Als er den Gedenkstein zu Ehren von Tom Simpson passiert, wirft er seine Rennmütze hinüber und bekreuzigt sich. Ein Akt der Anerkennung für den ehemaligen Mannschaftskameraden. Eddy Merckx war als einziger Profikollege zu Simpsons Beerdigung im englischen Bergarbeiterstädtchen Harworth in Nottinghamshire erschienen, um ihm die letzte Ehre zu erweisen. Direkt hinter dem Ziel muss er gestützt werden und verweigert jegliches Fernsehinterview. Der Dominator wird in ein Sauerstoffzelt gebracht und beatmet. Seine ersten Worte damals: „Ich hatte Angst, schreckliche Angst.“
Am 13. Juli 2000 befindet sich das Ziel zum sechsten Mal in der Tour-de-France-Geschichte auf dem Gipfel des Berges, auf dem im Winter Temperaturen unter 30 Grad minus und im Sommer leicht 40 Grad plus herrschen können. Nicht selten peitscht der Mistral mit bis zu 250 km/h um die Bergkuppe. Eddy Merckx hatte es klar beschrieben: „Anders als bei anderen Steigungen kannst du am Ventoux nie den Druck vom Pedal nehmen. Es gibt keine Sekunde zum Erholen. Wenn du aus dem Wald kommst, weht auf den letzten Kilometern meist ein zermürbender Wind.“
Zwei Tage, bevor der Tour-Tross kam, hatte das Jedermann-Rennen „L’Etape du Tour“ zum Mont Ventoux geführt. Nach Hagel, Sturm und Schnee wurde die Prüfung gekürzt. Die Hälfte der rund 7.000 Teilnehmer musste am Chalet Reynard, sechs Kilometer vor dem Kulminationspunkt, umkehren. Als dann am 13. Juli der Sieger Marco Pantani vor Lance Armstrong, Joseba Beloki und Jan Ullrich, ins Ziel fuhr, passierte etwas, was ich bei meinen bis dahin 35 Tour-Teilnahmen als Reporter noch nie erlebt hatte. Der Wind blies mit solcher Stärke, dass die unzähligen Zuschauer am Berg fast umgeweht wurden.
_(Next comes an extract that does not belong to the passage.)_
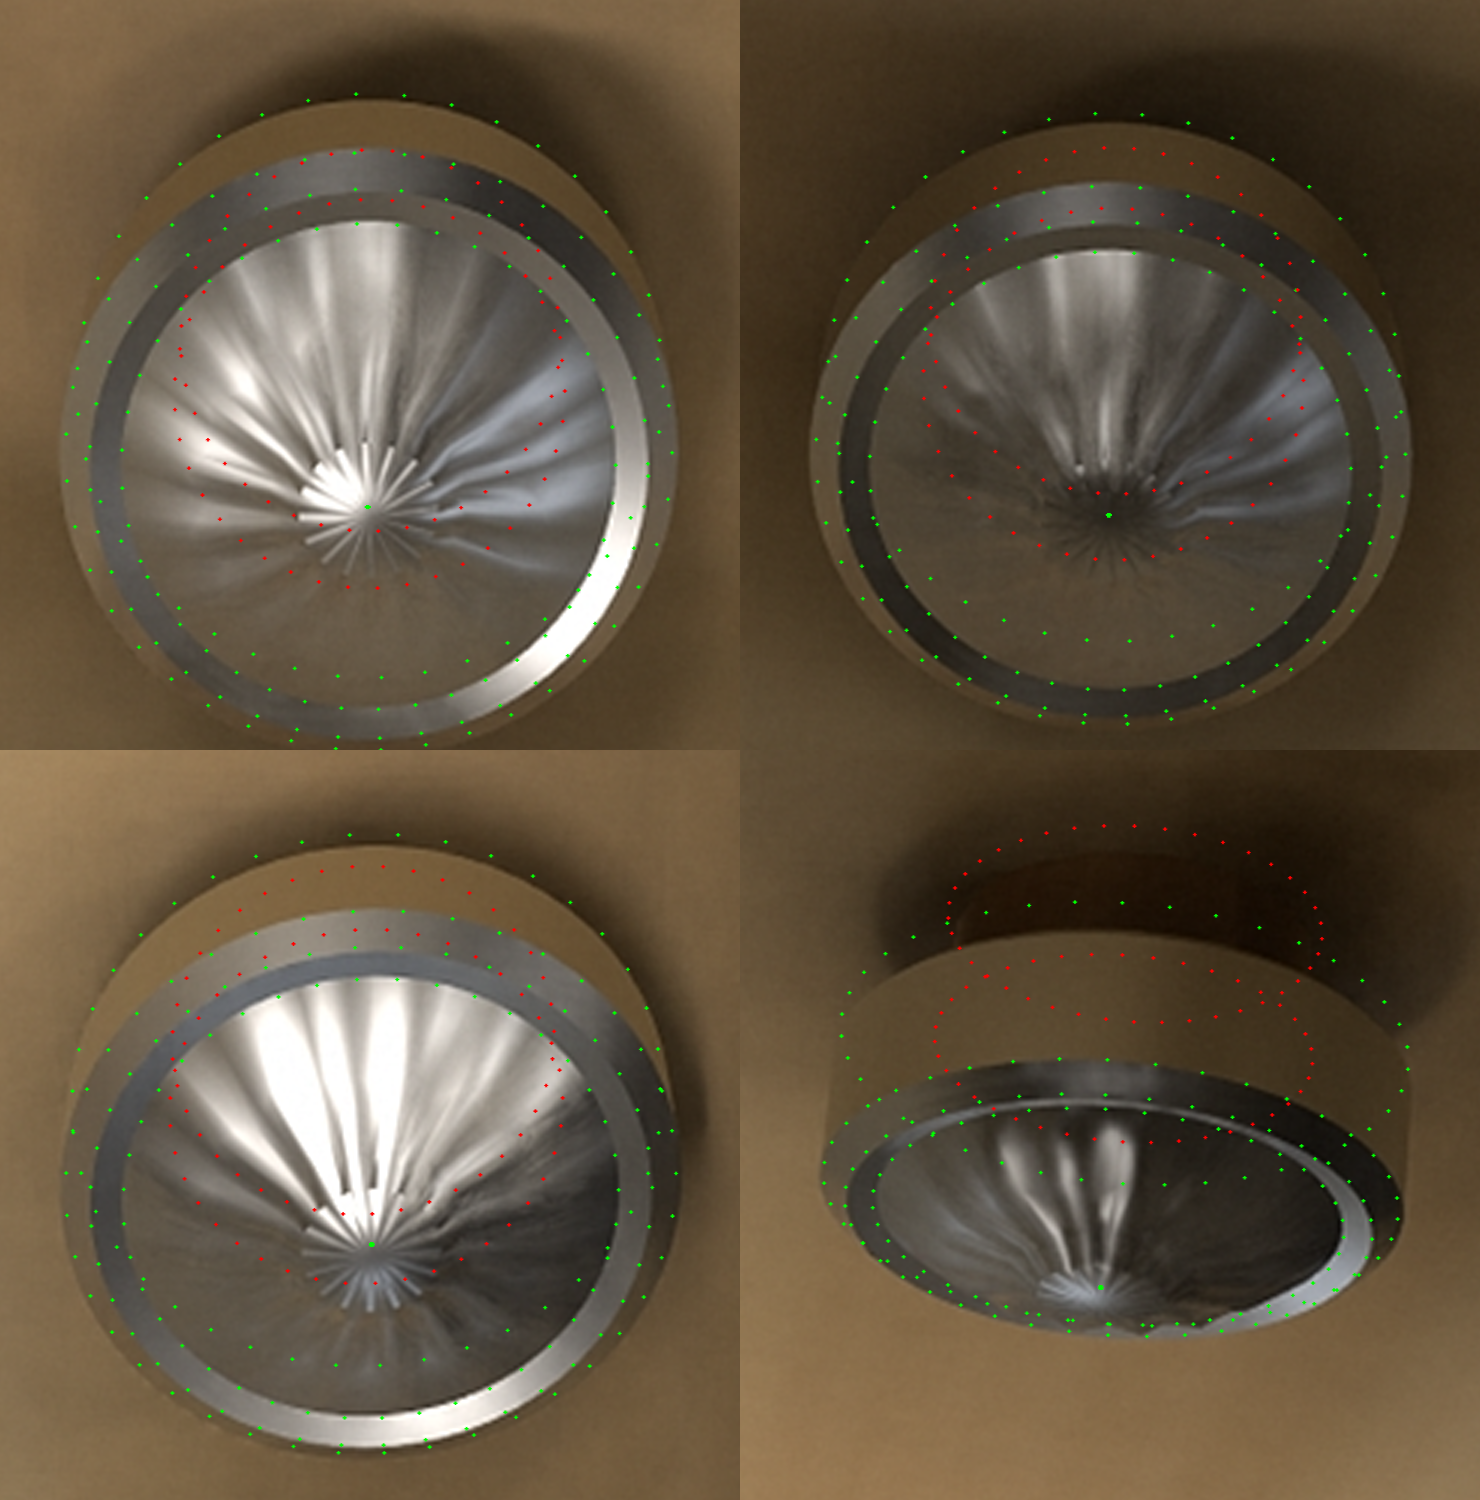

Der größte Teil der Tour-Infrastruktur wie Übertragungs- und Regiewagen sowie Werbekolonne und ein Teil der Pressefahrzeuge blieb aus Sicherheitsgründen unten in Carpentras. Die Kollegen, die oben in luftiger und stürmischer Höhe arbeiten mussten, waren froh, als sie heil wieder im Tal gelandet waren. Die Rennfahrer, sonst unterwegs auf ihren Rennmaschinen, wurden mit Autos nach unten transportiert. Die Abfahrt auf zwei Rädern war unmöglich und lebensgefährlich. Einmal mehr hatte Mont Ventosus, der Windumbrauste, gesiegt.